1 Introduction

Tracking control is always a very active research area due to its wide applications. In the past few decades, various approaches for tracking control have been presented, such as fuzzy control approach[1], composite tracking control approach[2], adaptive control approach[3], sliding mode control approach[4], etc. Because sliding mode control has attractive features such as fast response, good transient response and insensitivity to variations in system parameters and external disturbances[511], it is a substantial method for the tracking control design of nonlinear systems.

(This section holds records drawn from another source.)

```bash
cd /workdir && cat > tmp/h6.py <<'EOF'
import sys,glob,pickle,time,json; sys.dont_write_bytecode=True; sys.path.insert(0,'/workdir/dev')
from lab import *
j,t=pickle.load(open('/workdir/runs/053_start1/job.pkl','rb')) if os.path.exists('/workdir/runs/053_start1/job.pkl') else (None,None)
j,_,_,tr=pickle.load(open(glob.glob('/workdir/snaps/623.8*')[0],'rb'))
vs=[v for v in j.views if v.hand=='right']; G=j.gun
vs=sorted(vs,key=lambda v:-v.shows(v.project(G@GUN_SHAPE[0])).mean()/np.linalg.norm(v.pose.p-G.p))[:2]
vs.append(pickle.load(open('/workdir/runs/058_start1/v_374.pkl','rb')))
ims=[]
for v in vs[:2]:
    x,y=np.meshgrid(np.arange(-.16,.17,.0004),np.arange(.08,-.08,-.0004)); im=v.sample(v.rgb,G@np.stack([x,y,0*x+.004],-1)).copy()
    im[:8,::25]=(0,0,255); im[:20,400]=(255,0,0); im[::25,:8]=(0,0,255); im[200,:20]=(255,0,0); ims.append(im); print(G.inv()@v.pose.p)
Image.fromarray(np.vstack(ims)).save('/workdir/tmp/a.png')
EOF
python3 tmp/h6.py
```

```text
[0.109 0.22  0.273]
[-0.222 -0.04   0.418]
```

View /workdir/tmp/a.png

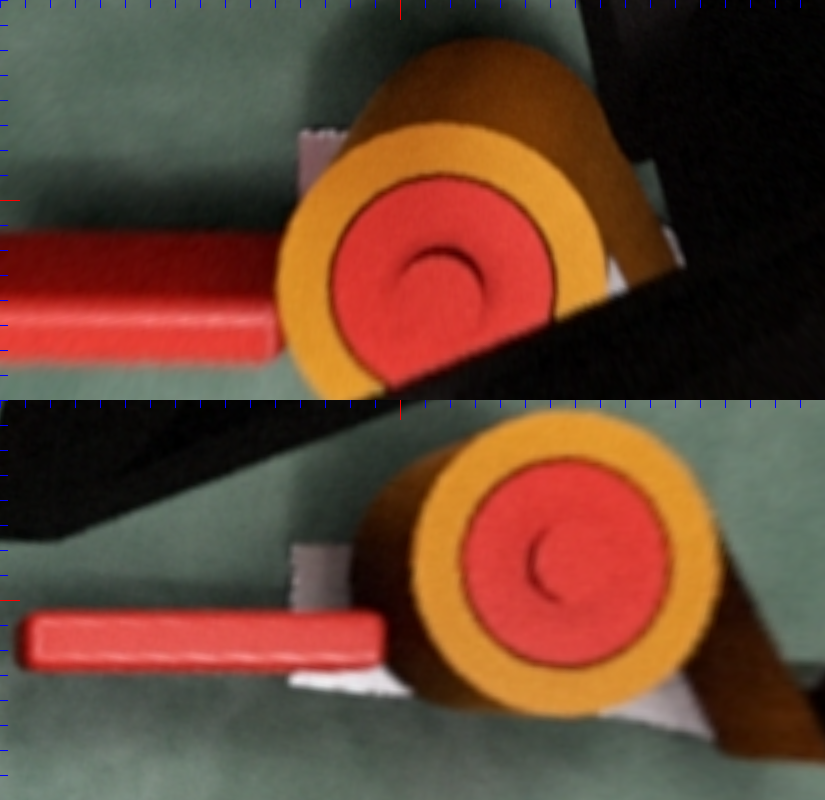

Generally speaking, the differential inclusion systems are considered a generalization of differential equations, and many practical systems are described by differential inclusion systems, so the study of differential inclusion systems has been paid much attention[1221]. In [12], a necessary and sufficient condition for the stability of polytopic linear differential inclusion systems was derived by bilinear matrix equations. In [13], the problem of tracking control of nonlinear uncertain dynamical systems described by differential inclusions was studied. In [14], a nonlinear control design method for linear differential inclusion systems was presented by using quadratic Lyapunov functions of their convex hull. Using the method in [14], Sun[15] considered the uniformly ultimately bounded tracking control of linear differential inclusions with stochastic disturbance and Huang et al.[16] considered the stabilization of linear differential inclusion system with time delay. In [17], a frequency-domain approach was proposed to analyze the globally asymptotic stability of differential inclusion systems with discrete and distributed time-delays. In [18, 19], the fundamental information about differential inclusions is introduced. But the research of tracking control of differential inclusion systems using sliding mode technique is not sufficient. In [20, 21], the authors considered the tracking problem of linear differential inclusion systems.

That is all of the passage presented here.